Писали мы обо всем, чем жил наш большой город. Но вместе с тем у каждого корреспондента была своя тематика. Лев Ганичев и Даниил Руднев — воспитанник Ленинградского университета, молодой, талантливый журналист — освещали опыт партийных организаций, работу промышленности, культурную жизнь, держали связь с предприятиями.

Вся текущая информация находилась в ведении Николая Ивановича Воронова — быстрого и оперативного корреспондента, который, даже сидя у себя в кабинете, отлично знал, что происходит в городе, и мог за день передать до десятка интересных заметок. Его записная книжка хранила имена и телефоны сотен активистов — внештатных корреспондентов «Правды», всегда готовых поделиться информацией.

Самая узкая специализация была у меня. Флот! Сказывалось не только мое давнее тяготение к морю, кораблям, но и веление времени. Как раз в эту пору усилия всей страны были направлены на строительство крупного океанского и морского флота. На Балтике входили в строй все новые и новые корабли, в том числе крейсера «Киров», «Максим Горький», эскадренные миноносцы. По скорости хода и вооружению они не имели себе равных за рубежом.

В соответствии с доктриной того времени «кто силен в воздухе — тот вообще силен» на флотах создавалась крупная морская авиация…

Почти изо дня в день на страницах «Правды» и других газет публиковались материалы о боевой и политической подготовке флота, походах, учениях, артиллерийских стрельбах…

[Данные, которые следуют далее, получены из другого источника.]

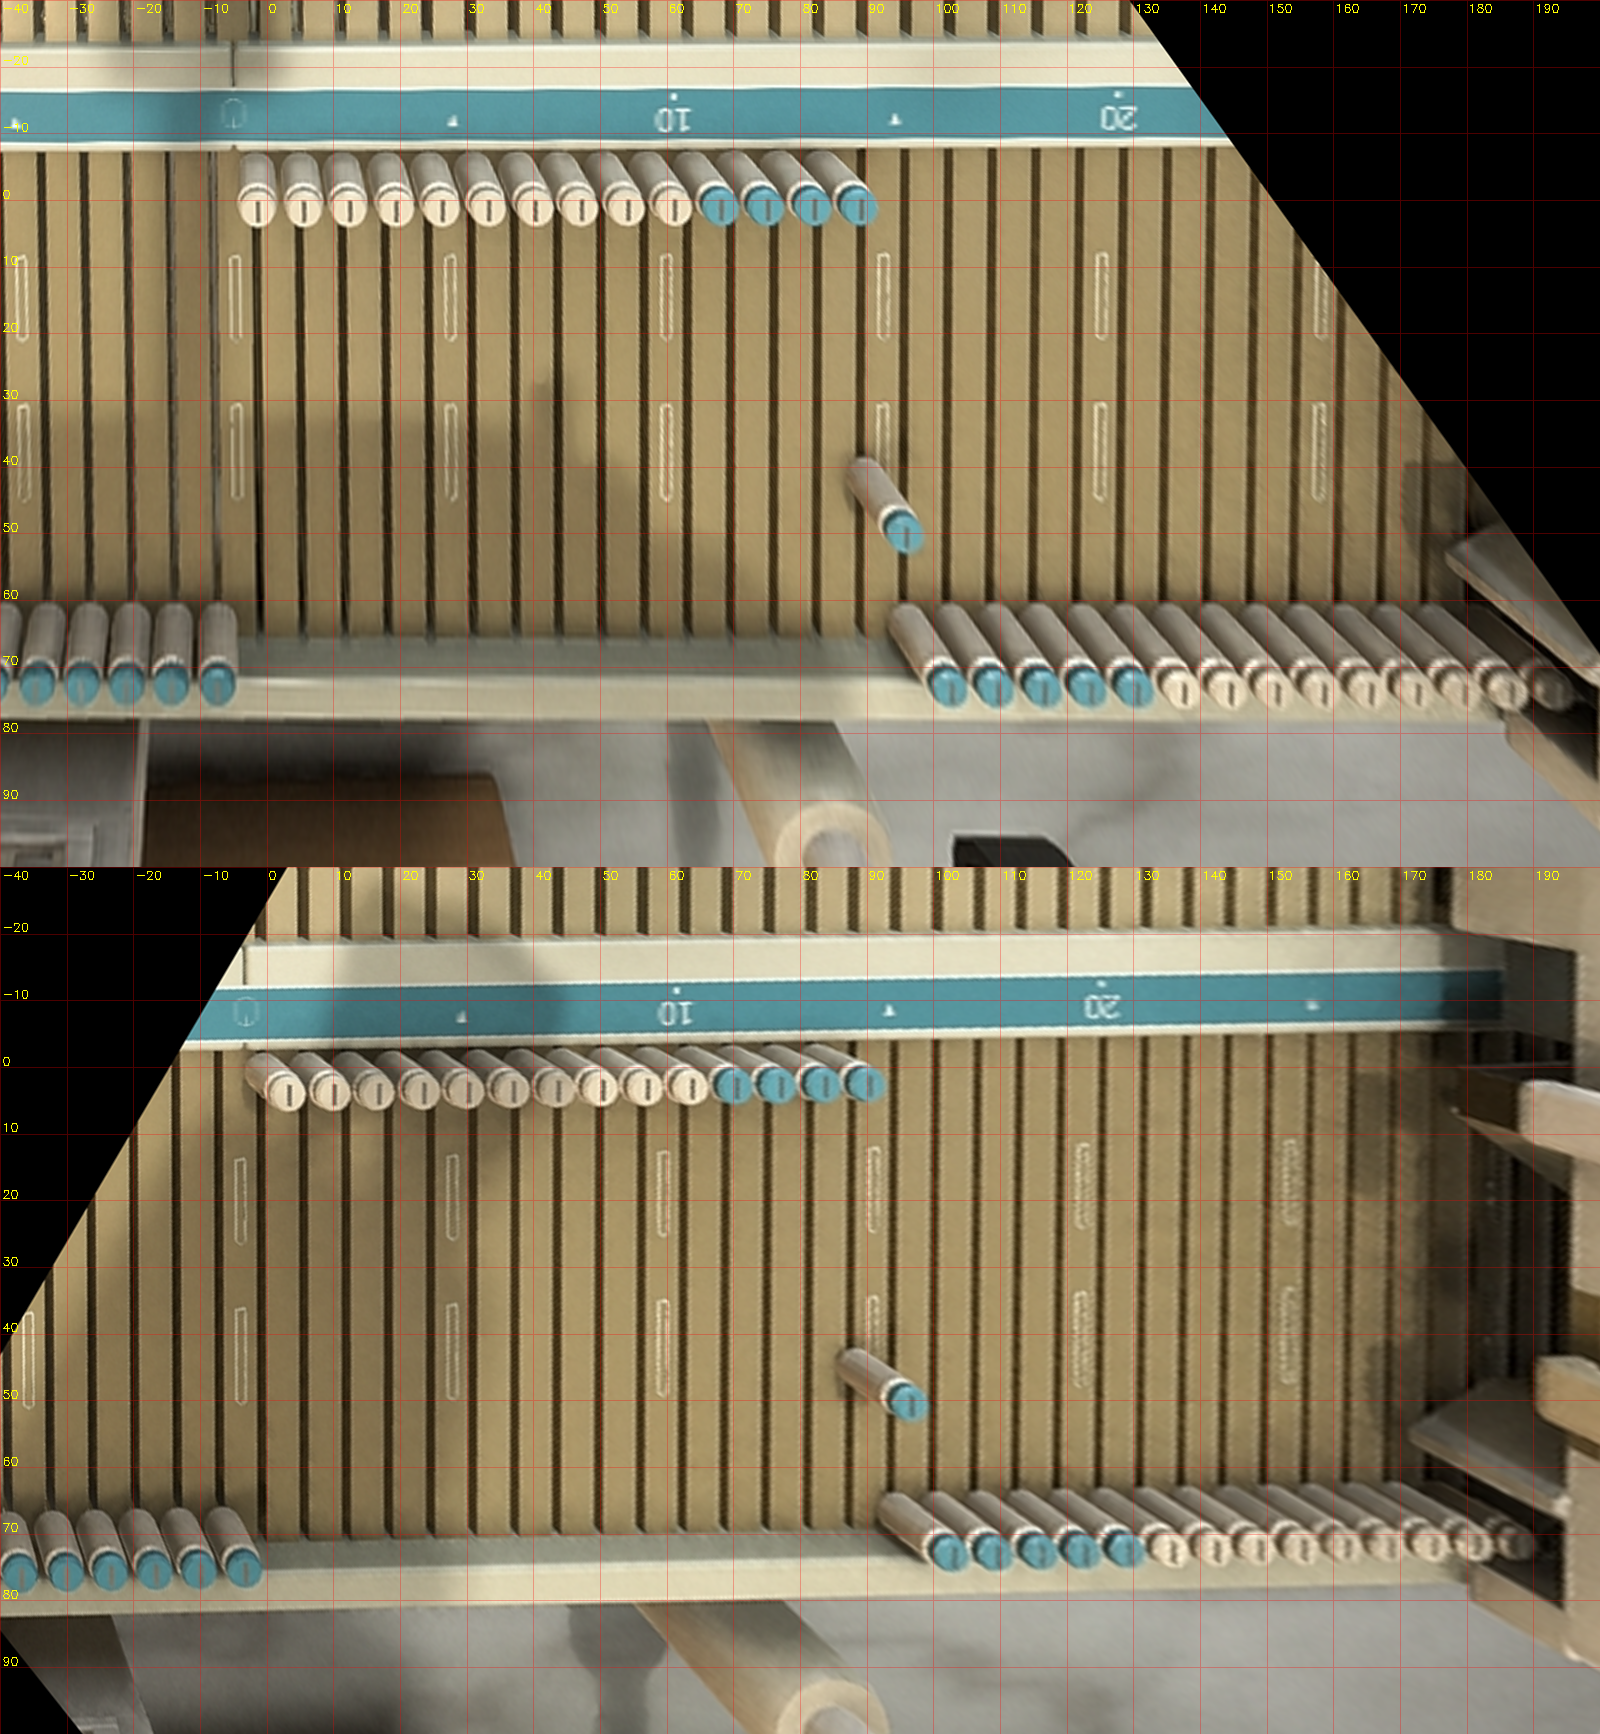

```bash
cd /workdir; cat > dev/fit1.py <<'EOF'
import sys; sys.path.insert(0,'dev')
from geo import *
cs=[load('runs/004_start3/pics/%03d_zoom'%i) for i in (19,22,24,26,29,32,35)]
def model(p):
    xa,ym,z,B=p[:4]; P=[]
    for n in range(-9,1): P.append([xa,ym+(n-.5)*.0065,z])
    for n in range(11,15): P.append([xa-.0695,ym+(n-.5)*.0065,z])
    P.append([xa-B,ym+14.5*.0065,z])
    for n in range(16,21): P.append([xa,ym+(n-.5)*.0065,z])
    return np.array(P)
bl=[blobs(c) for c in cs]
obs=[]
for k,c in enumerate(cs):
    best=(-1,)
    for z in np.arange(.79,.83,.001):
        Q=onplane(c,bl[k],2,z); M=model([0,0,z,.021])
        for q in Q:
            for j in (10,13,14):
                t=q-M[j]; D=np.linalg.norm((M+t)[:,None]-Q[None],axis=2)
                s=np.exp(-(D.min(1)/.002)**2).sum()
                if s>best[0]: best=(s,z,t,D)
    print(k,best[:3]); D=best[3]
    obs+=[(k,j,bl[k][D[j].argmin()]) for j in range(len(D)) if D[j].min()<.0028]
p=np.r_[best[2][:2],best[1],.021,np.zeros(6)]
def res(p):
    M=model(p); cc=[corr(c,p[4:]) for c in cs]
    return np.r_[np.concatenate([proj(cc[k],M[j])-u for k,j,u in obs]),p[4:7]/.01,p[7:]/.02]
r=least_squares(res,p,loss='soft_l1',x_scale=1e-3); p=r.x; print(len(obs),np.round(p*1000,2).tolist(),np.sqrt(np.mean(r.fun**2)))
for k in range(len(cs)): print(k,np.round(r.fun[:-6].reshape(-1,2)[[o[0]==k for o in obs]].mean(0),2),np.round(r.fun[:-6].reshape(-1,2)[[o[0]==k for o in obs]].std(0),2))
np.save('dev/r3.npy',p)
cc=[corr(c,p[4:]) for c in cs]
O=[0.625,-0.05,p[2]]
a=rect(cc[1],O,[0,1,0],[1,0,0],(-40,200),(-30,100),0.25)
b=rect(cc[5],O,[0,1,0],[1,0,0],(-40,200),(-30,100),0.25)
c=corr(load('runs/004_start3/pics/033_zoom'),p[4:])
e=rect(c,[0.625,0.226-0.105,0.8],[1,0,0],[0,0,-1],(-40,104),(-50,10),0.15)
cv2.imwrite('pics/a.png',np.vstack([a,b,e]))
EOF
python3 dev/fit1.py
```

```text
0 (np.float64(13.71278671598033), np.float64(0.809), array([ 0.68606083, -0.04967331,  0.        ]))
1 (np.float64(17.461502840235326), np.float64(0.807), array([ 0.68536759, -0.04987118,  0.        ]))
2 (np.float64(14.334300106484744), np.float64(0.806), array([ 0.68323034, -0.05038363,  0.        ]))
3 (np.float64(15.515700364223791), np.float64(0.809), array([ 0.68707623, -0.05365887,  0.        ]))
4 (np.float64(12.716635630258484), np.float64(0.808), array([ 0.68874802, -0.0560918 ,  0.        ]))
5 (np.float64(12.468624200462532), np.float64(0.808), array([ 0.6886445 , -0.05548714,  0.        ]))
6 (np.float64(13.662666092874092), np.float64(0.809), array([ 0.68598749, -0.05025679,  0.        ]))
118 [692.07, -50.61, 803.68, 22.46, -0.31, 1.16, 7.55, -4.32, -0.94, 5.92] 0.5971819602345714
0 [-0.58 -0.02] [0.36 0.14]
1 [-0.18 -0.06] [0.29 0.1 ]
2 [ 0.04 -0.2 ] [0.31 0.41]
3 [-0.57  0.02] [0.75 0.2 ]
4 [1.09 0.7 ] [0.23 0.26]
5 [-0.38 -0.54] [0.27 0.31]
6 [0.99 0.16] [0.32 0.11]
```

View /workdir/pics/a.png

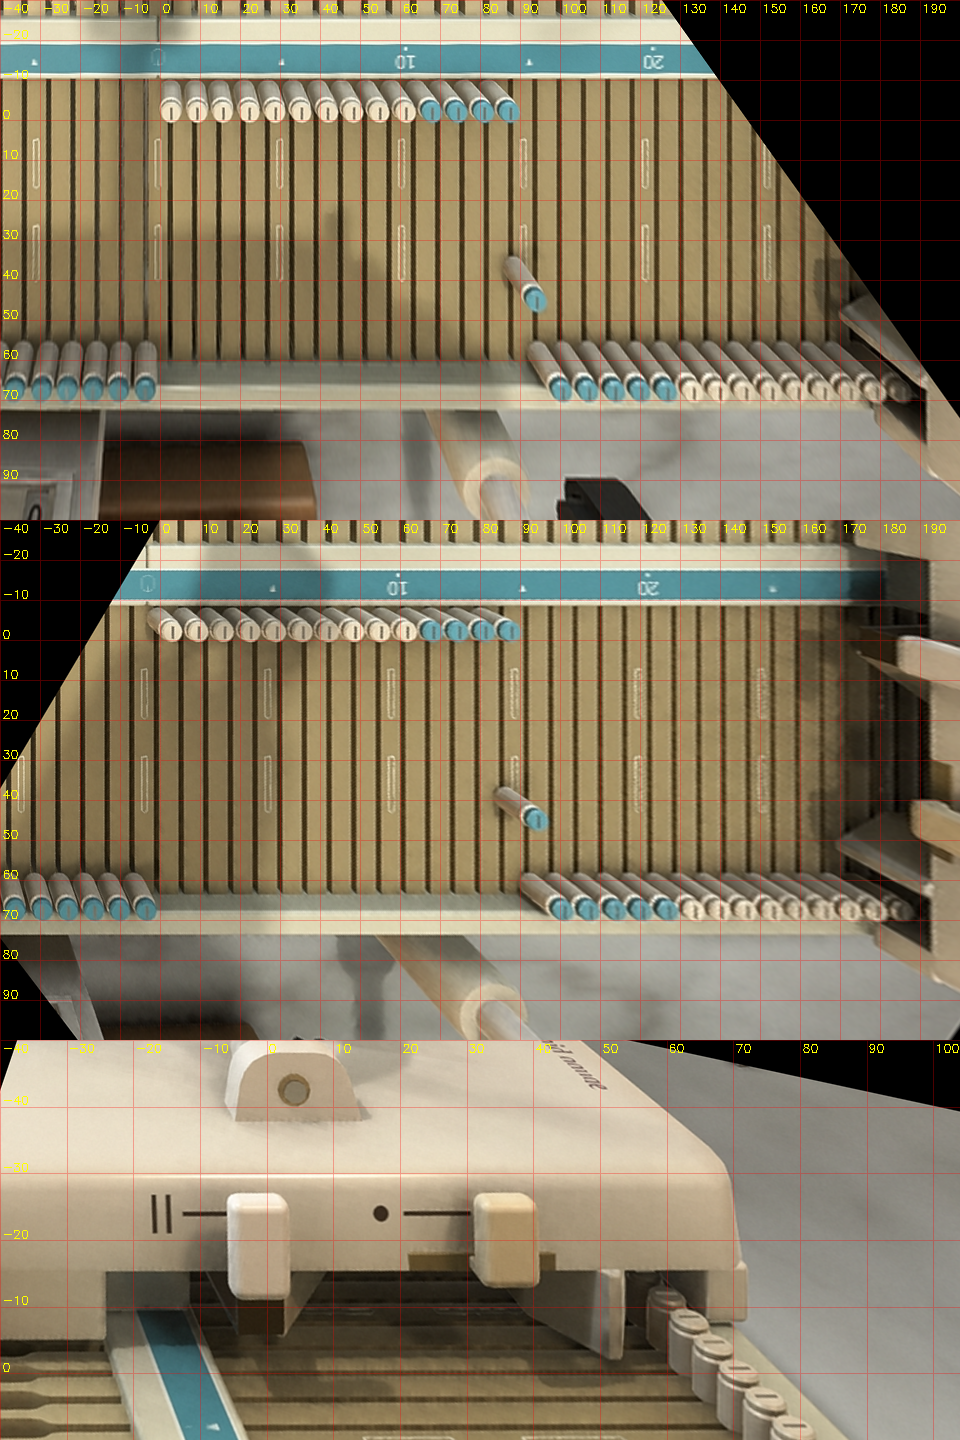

Кронштадт — вотчина балтийских моряков — стал мне мил и дорог. Я подолгу там жил на кораблях или в Доме флота, поддерживая самые дружеские связи с работниками Политуправления и начальником Пубалта дивизионным комиссаром Петром Ивановичем Бельским, который пользовался на флоте большим уважением. Он был невелик ростом и тучен, с гладкой, будто полированной, головой, но обладал завидной подвижностью и за день успевал побывать во многих местах.

Как-то раз прямо с рейсового парохода я нагрянул к нему посоветоваться, о чем бы следовало написать. Он снял трубку, позвонил оперативному дежурному штаба флота, узнал, какие корабли готовятся к выходу в море и предложил:

— Сходите на сторожевике. Новый корабль. Летит быстрее лани. Пронесетесь с ветерком. Посмотрите, как отрабатываются боевые задачи, и будет вам нужный материал…

Я тут же отправился на знаменитую кронштадтскую «Рогатку». В невероятной тесноте борт к борту стояли там десятки кораблей. Среди них затерялся небольшой сторожевик «Пурга», куда послал меня Петр Иванович. Корабль находился в часовой готовности. Вечером мы вышли в море. Поход продолжался двое суток. Решались учебно-боевые задачи, были зачетные стрельбы. По возвращении в Кронштадт я опять явился к Петру Ивановичу и показал первоначальный набросок корреспонденции, которая называлась «В дозоре». Он одобрил и сказал, улыбаясь:

— Ну вот видите, что значит окунуться в самую гущу моряцкой жизни.